We have successfully deployed RINA (the other technology domain) in an emulated network scenario consisting of a service provider network on top of an infrastructure provider network. The overall scenario included 10 nodes spanning from end-users to DC servers. We accomplished the following two tests:

• The evaluation of the RINA QoS support by injecting synthetic traffic flows reproducing diverse network applications and load conditions and measuring the perceived QoS metrics. This test proved the ability of RINA to effectively deliver packets with the required QoS between distributed applications in a multi-layer packet network.
• The demonstration of a real High Definition (HD) video streaming in highly congested network scenarios, with perfect users’ Quality of Experience (QoE).

2.3. Review of Similar Projects

Recent advancements in AI have led to a new era of ML techniques. In particular, ML applied to networks is today an established focus on the research community and generates high expectations.

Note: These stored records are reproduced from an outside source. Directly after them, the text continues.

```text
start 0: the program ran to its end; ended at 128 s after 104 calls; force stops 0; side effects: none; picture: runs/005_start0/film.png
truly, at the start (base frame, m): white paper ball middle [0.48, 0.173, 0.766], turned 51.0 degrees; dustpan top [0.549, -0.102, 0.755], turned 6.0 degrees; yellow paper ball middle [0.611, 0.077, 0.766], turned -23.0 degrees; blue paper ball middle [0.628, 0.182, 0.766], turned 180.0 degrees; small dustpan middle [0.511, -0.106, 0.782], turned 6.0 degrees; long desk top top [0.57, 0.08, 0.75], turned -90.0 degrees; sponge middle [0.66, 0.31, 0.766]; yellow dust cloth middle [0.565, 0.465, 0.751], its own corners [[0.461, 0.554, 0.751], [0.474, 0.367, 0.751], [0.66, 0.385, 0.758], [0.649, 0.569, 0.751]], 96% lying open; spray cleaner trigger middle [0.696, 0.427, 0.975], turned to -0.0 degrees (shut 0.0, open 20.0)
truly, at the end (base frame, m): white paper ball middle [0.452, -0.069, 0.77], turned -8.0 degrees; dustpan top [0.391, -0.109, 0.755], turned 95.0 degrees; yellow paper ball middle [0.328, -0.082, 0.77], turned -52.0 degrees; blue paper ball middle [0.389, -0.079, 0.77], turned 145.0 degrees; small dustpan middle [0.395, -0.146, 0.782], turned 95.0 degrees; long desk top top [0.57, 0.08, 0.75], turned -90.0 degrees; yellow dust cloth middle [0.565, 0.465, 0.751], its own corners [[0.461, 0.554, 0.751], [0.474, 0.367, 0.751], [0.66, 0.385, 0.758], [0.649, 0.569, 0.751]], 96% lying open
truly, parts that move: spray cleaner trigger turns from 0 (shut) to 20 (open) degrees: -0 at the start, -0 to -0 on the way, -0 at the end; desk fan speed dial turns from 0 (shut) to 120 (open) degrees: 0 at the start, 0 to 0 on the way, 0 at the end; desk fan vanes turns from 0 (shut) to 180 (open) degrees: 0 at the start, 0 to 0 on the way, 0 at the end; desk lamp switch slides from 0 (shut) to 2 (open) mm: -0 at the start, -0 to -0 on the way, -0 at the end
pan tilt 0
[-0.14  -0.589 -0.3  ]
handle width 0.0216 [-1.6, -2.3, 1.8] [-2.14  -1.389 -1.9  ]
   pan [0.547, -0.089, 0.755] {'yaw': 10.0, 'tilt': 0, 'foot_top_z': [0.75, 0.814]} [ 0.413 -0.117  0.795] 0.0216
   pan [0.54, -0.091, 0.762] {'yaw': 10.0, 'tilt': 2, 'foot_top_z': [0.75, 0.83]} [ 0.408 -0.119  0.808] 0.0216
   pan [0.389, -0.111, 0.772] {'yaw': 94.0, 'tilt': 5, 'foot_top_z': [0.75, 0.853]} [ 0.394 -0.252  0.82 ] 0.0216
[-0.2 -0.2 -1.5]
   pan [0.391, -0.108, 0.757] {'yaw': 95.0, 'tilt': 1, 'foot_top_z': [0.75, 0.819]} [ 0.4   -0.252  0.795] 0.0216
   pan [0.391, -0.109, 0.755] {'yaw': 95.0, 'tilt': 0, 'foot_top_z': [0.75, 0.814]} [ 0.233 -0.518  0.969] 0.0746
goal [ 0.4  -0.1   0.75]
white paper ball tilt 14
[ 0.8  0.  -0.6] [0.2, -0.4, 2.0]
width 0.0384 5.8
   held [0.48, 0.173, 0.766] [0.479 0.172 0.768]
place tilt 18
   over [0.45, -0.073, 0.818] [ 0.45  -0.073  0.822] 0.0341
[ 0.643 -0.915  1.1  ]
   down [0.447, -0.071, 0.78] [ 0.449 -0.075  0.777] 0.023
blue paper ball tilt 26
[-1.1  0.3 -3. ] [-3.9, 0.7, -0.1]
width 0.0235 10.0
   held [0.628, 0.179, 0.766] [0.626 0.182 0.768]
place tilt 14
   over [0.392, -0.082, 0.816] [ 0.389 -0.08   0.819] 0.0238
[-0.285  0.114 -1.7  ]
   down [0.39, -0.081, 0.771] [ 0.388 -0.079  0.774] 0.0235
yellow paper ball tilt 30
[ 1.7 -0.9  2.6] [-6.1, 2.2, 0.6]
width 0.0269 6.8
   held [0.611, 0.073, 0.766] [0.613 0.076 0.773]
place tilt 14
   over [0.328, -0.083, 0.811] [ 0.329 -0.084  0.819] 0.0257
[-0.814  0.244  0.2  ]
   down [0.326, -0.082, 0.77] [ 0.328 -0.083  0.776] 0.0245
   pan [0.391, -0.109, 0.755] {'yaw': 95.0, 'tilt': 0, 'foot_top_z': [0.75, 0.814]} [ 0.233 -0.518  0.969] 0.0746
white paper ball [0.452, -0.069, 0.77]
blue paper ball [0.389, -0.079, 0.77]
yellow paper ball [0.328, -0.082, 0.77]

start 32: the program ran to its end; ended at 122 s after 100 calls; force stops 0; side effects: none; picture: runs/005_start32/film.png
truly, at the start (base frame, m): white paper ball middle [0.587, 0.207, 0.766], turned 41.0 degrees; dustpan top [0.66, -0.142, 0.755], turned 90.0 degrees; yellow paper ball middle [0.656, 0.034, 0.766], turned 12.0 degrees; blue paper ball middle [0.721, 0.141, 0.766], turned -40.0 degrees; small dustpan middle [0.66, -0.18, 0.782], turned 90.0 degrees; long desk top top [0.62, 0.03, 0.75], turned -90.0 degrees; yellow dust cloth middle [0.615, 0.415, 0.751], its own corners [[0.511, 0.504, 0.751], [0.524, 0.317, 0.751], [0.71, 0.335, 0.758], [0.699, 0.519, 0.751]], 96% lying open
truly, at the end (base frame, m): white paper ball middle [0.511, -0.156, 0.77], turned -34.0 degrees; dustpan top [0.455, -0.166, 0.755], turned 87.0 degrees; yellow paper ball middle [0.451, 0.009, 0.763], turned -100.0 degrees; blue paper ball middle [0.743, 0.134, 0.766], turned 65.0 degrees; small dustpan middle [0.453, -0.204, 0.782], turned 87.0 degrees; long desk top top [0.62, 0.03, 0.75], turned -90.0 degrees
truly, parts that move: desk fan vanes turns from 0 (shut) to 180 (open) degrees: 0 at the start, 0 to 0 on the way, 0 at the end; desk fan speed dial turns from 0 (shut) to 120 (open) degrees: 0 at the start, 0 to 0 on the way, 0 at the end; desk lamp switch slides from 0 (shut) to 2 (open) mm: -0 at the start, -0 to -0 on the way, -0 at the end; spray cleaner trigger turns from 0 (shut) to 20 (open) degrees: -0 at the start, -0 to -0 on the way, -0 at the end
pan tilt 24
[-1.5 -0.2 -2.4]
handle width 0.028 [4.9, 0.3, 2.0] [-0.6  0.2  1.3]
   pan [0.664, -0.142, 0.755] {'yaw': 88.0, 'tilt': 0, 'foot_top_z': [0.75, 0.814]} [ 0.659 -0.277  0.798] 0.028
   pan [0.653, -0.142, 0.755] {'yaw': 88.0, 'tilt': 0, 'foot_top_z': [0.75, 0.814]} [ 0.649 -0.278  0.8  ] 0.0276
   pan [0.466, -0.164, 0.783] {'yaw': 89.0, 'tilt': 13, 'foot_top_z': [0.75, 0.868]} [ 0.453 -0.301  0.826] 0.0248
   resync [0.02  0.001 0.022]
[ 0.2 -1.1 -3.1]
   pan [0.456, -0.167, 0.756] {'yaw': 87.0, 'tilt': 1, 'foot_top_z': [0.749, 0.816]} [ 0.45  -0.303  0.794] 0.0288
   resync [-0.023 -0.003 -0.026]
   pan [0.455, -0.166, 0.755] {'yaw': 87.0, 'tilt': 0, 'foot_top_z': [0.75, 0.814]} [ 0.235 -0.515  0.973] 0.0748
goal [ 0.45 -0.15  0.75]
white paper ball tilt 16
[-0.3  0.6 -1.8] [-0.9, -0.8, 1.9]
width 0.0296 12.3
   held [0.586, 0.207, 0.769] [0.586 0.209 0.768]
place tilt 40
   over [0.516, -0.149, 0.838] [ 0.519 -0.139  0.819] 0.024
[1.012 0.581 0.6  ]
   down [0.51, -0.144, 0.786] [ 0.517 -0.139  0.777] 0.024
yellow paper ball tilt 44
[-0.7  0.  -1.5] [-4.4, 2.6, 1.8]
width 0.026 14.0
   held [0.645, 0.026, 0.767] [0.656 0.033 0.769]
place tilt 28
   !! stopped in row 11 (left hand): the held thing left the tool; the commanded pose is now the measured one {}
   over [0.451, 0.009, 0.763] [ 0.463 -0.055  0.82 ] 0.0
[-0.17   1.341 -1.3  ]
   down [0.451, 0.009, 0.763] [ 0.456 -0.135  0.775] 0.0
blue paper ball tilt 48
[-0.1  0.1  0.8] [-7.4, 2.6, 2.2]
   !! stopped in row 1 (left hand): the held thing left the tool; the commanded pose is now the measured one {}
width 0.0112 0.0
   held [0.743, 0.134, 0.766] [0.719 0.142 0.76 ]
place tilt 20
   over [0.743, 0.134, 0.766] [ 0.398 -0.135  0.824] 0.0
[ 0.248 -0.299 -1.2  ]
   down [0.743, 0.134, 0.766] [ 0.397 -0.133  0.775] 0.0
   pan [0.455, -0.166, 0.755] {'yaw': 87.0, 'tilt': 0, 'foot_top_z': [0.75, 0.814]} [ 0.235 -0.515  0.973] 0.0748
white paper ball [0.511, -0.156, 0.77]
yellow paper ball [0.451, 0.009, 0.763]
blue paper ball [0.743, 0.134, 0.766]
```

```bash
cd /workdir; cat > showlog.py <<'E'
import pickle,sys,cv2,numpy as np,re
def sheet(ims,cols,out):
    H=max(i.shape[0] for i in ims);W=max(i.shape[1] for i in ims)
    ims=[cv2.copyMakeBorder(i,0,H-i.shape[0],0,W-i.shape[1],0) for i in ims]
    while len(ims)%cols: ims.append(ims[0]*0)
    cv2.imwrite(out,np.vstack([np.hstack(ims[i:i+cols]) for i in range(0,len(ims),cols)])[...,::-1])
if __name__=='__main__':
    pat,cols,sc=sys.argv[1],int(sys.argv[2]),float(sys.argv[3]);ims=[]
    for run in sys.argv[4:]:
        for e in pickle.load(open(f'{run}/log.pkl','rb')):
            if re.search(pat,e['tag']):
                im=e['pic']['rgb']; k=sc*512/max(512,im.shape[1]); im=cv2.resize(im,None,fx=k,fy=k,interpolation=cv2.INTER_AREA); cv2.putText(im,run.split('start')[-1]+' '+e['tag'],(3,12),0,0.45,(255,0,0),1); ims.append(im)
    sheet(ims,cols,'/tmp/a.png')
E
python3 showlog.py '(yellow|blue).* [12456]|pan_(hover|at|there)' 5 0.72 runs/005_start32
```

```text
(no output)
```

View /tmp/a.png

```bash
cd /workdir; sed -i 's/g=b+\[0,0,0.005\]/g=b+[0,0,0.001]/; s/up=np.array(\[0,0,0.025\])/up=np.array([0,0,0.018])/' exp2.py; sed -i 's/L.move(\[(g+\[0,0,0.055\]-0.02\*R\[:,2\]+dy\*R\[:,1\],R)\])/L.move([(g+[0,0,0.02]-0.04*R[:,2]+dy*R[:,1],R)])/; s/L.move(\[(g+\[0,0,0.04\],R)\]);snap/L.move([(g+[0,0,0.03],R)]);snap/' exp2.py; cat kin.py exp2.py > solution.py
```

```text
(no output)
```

Several projects started in the past few years promoting the deployment of AI/ML in the network with the focus on minimising manual intervention, maximising the network use and QoS/QoE, reducing the energy footprint, facilitating the data processing, signal processing, and the integration between different network segments, etc. Among all initiatives, we consider that the following three projects present most similarities with ALLIANCE.

DAEMON (Network intelligence for aDAptive and sElf-Learning MObile Networks, https://h2020daemon.eu, accessed on 20 September 2021) is a European-funded project started in 2021. Its main argument is that AI is not the best solution for every network task but only for those hard problems requiring inferring complex relationships from massive data. Therefore, its goal is to provide a solid set of guidelines for the use of ML and design tailored AI models that respond only to the specific needs of given network functions.

AI@EDGE (A Secure and Reusable Artificial Intelligence Platform for Edge Computing in Beyond 5G Networks, https://aiatedge.eu, accessed on 20 September 2021) is another example of European project started in 2021 focused on AI/ML for 5G/B5G. This project aims at building a platform and tools enabling the concept of reusable, secure, and trustworthy AI for network automation in large-scale edge and cloud compute infrastructures. In addition, it targets a solution for a converged connect-compute platform for creating and managing resilient, elastic, and secure end-to-end slices capable of supporting a diverse range of AI-enabled network applications.

5GZORRO (Zero-tOuch secuRity and tRust for ubiquitous cOmputing and connectivity in 5G networks, https://www.5gzorro.eu, accessed on 20 September 2021) is a project started in 2019, few months after ALLIANCE. The main goal of 5GZORRO is to transform network orchestration and management into a cognitive process through which the network can self-adapt and self-react to changing conditions with minimal manual intervention. In addition, blockchain is proposed for implementing distributed security and trust across the various parties involved in the 5G service chain.

All projects leverage on cutting-edge technologies such as SDN/NFV, edge/fog computing, enhanced mobile broadband networks, etc. Being European projects, they are clearly larger than ALLIANCE, their goals include many more aspects and objectives, and in the end each one wants to deliver and demonstrate a complete global solution. On the contrary, in ALLIANCE we have focused on proposing solutions that point to significant advances in different fields, which are mostly not addressed in the other projects. For example, we have pioneered the first application of GNN (in combination with DRL) to computer networks, allowing us to predict accurate performance metrics per flow for known networks and produce accurate estimates for unknown networks. We have demonstrated the potentiality of RINA as a viable solution for B5G, with its inherent ability to support security, programmability, virtualisation and mobility by design. The focus of most of the similar projects is on the mobile network; in ALLIANCE we have investigated new modulation formats and new design tools for both the access and the transport segments of a high-capacity and ultra-low-latency optical infrastructure. These are just three examples to differentiate ALLIANCE from similar projects; other novel achievements are reported throughout the document.

3. The KDN Framework

3.1. Background on KDN

In the last decade, the networking community has witnessed the so-called “softwarisation” process. As a result, networks are shifting towards increasingly programmable control planes. At the same time, a series of breakthroughs during the last decade in the ML field have marked the start of a new era of AI [4].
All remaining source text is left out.